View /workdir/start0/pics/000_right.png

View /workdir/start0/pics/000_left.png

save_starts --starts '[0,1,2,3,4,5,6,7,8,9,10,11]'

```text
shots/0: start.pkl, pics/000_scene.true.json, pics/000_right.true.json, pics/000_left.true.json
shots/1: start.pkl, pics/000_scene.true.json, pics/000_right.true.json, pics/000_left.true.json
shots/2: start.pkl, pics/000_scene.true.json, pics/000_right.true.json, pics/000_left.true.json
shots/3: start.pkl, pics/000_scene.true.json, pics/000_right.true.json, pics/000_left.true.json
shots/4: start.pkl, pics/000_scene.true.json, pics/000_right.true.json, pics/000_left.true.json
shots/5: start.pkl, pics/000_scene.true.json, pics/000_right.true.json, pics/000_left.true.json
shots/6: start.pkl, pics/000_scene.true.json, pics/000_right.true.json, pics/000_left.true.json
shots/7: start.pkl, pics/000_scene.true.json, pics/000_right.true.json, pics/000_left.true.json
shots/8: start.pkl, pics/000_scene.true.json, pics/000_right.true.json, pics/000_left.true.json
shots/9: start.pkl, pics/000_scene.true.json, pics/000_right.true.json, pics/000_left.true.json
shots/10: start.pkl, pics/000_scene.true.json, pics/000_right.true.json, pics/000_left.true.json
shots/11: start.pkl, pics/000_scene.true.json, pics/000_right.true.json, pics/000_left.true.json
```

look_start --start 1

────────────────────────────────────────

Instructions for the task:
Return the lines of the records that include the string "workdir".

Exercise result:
View /workdir/start0/pics/000_right.png
View /workdir/start0/pics/000_left.png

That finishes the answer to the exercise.